Lee had been seeing a Jeep parked next to Aubrey’s house. But she never saw who it belonged to, and she wasn’t close enough to her landlord to ask. She knew that it wasn’t Jackson. He had been gone for quite a while.
“Good morning,” Lee said.
“Morning.” Aubrey stood up for a moment to wipe some sweat from the back of her neck.
Lee watched her. She couldn’t get over how young Aubrey looked, plucking the bits of bush away from her hibiscus tree every morning. She had the most beautifully muscled arms.
“You
want some passion fruit?” Aubrey asked.
Aubrey was always offering passion fruit from her garden, or mangoes from the tree in the back of the house when they were in season. Lee would go downstairs with a bag full of mangoes that she would devour over the course of a week, only to get it refilled the next time she saw Aubrey.
“No thanks,” Lee said.
Aubrey plucked one from the passion-fruit vine and walked over and handed it to her anyway. “Maybe you’ll want it later,” she said, smiling.
“Thanks,” Lee said.
Just then, Derrick’s busted-ass jalopy rolled down the steep hill. Lee looked at the ramshackle mess, still unwashed, still looking as if it had been built from scraps of rusty galvanize. Aubrey gently touched Lee on the shoulder and returned to her garden.

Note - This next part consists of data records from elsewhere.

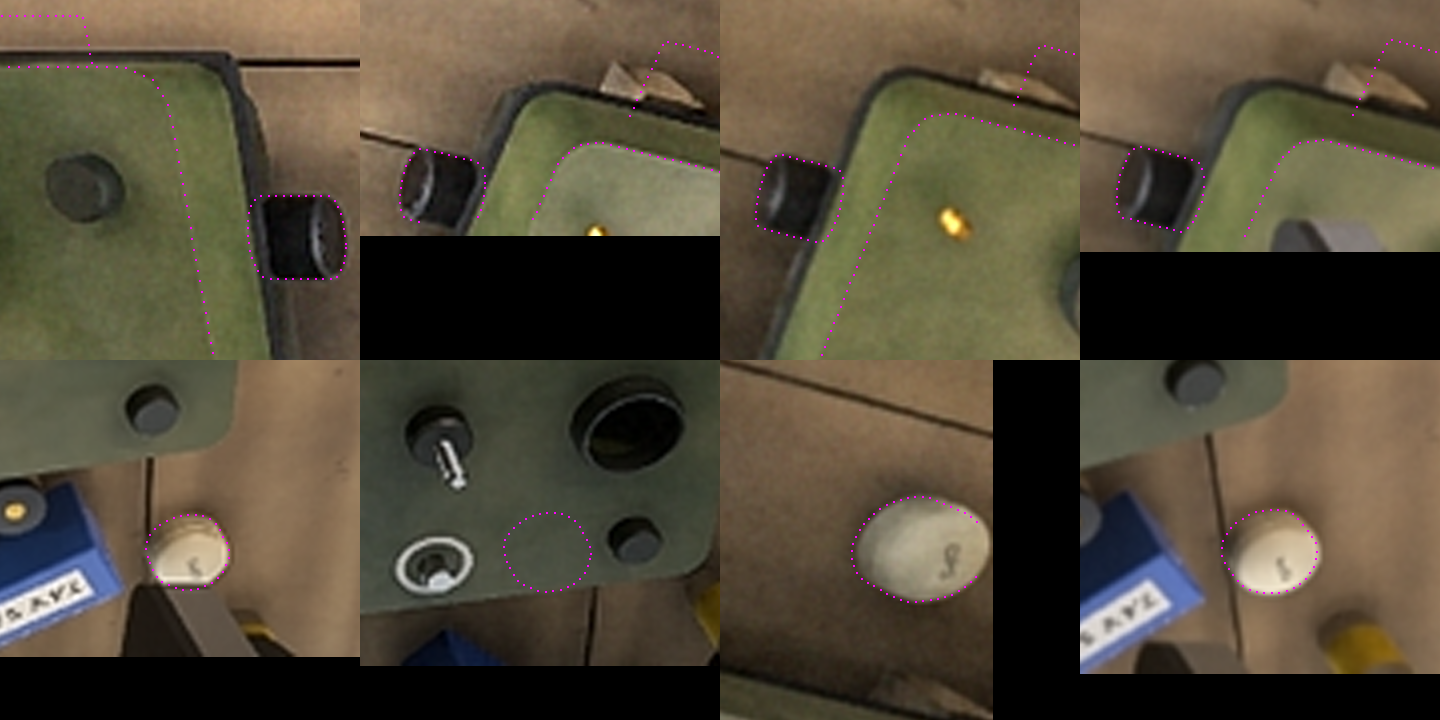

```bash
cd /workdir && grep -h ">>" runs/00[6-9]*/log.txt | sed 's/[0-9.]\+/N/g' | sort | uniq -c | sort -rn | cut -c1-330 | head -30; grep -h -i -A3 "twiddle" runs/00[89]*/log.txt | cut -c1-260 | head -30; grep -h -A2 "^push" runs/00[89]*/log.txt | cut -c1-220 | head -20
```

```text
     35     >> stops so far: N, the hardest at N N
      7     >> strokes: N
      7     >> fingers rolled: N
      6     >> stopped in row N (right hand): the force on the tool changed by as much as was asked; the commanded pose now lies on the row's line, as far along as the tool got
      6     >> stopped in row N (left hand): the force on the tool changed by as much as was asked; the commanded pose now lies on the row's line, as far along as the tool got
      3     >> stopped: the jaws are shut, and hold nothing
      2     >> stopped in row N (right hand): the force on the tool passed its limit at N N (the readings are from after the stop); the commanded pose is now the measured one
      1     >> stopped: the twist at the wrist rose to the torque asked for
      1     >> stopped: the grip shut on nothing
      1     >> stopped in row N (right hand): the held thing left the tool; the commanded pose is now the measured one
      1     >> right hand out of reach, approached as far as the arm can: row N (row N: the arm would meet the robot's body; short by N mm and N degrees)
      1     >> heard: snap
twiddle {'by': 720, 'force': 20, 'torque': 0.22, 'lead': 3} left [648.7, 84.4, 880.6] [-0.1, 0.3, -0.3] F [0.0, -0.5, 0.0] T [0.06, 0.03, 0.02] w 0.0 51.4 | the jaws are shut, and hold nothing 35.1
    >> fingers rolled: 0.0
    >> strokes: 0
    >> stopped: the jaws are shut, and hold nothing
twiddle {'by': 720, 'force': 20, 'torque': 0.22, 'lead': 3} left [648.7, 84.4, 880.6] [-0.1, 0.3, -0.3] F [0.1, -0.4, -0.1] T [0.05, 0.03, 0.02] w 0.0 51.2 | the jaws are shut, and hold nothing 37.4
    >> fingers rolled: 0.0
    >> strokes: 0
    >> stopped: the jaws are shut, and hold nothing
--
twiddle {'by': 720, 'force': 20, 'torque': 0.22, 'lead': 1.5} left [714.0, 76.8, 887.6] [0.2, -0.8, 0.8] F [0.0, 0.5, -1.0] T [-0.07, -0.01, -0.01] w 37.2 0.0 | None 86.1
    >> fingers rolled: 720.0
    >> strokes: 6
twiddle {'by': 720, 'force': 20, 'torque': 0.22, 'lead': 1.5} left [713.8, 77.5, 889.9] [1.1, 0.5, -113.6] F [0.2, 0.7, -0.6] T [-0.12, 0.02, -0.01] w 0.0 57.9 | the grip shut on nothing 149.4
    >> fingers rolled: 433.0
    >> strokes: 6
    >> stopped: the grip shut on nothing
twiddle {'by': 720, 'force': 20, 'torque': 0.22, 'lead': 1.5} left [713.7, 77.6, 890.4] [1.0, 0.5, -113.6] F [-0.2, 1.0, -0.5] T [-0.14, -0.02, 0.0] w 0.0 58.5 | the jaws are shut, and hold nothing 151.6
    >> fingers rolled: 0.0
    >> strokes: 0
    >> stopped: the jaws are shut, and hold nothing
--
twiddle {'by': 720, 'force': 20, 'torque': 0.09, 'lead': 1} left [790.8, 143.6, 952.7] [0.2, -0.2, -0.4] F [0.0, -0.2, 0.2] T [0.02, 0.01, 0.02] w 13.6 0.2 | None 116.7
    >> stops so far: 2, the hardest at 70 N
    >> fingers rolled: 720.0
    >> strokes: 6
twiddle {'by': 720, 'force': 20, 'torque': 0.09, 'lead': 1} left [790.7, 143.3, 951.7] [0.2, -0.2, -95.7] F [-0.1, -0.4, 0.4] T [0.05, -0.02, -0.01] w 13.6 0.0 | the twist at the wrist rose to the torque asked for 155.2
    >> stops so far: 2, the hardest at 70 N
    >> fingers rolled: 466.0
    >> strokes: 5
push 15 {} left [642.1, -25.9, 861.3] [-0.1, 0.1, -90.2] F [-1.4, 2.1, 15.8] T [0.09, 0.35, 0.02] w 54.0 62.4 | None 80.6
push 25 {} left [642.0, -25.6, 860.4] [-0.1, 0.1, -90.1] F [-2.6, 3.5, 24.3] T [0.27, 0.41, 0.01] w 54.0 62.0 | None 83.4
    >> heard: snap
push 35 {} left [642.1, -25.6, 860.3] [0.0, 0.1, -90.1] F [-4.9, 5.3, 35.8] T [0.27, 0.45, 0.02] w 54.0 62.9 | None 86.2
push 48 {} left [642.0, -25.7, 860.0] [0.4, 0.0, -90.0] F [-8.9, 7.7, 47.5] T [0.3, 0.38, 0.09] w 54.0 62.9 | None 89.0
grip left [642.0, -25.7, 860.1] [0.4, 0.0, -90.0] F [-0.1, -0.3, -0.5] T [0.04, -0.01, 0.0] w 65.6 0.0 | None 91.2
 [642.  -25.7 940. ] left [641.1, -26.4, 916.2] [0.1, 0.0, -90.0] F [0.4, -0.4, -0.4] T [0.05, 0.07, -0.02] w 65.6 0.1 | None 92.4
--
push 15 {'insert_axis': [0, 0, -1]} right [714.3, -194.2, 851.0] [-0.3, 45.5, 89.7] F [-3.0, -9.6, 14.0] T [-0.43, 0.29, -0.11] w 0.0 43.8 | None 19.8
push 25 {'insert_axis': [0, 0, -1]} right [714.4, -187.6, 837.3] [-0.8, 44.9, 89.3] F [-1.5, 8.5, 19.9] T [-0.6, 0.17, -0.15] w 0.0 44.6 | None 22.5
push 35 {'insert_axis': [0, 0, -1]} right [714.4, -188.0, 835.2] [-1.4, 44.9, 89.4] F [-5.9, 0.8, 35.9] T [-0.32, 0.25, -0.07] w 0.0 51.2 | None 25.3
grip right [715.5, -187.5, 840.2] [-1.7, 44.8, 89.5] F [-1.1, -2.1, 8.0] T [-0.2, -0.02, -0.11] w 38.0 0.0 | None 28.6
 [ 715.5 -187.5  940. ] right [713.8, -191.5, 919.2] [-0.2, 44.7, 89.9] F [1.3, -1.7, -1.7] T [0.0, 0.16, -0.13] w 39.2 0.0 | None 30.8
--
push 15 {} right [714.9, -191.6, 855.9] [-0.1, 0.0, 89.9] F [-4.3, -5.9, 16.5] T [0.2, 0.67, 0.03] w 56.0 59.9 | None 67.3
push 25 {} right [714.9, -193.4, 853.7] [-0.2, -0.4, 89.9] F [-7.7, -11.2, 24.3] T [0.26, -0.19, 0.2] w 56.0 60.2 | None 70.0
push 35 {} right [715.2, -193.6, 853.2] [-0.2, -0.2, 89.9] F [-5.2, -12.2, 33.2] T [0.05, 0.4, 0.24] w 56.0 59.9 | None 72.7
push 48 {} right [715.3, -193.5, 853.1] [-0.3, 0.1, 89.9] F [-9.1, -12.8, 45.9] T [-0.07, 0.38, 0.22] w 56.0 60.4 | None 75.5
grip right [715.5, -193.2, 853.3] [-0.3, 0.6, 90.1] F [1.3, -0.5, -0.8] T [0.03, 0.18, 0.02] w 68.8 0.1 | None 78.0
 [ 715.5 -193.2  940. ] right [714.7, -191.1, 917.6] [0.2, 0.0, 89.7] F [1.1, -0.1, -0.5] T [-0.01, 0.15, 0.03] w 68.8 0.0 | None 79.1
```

Derrick parked next to Grams’ much better-looking electric hatchback. He had to be one of the few people on island still driving a gas car.
“You look like a boy,” he said as he got out of the rattletrap.
Lee was wearing a New York Yankees cap and a fresh pair of Jordans. The baby-blue blouse of her uniform was half out in the back. Her skirt could be girlie if worn by someone else—anyone else—but on Lee, it might as well have been basketball shorts.
She never bothered to answer her brother when he pointed out her tomboyishness. She didn’t sense judgment in his words—merely the playful teasing of an older brother.
“Where’s Grams?” Derrick asked.
“Downstairs.”
“You know what she’s going to tell you when she gets up here, right?” He looked at her hat.
“Nothing as bad as what she is going to tell you.”
Derrick laughed, but it sounded hollow. He seemed tired, weighed down. “I guess so.”
There was the sound of a door closing, and Grams appeared at the foot of the stairs. She had a bunch of bags in her hand. Lee watched Derrick’s body twitch with the impulse to help, but his feet stayed frozen in place.
What a punk, Lee thought but didn’t say. She poked Derrick in the side.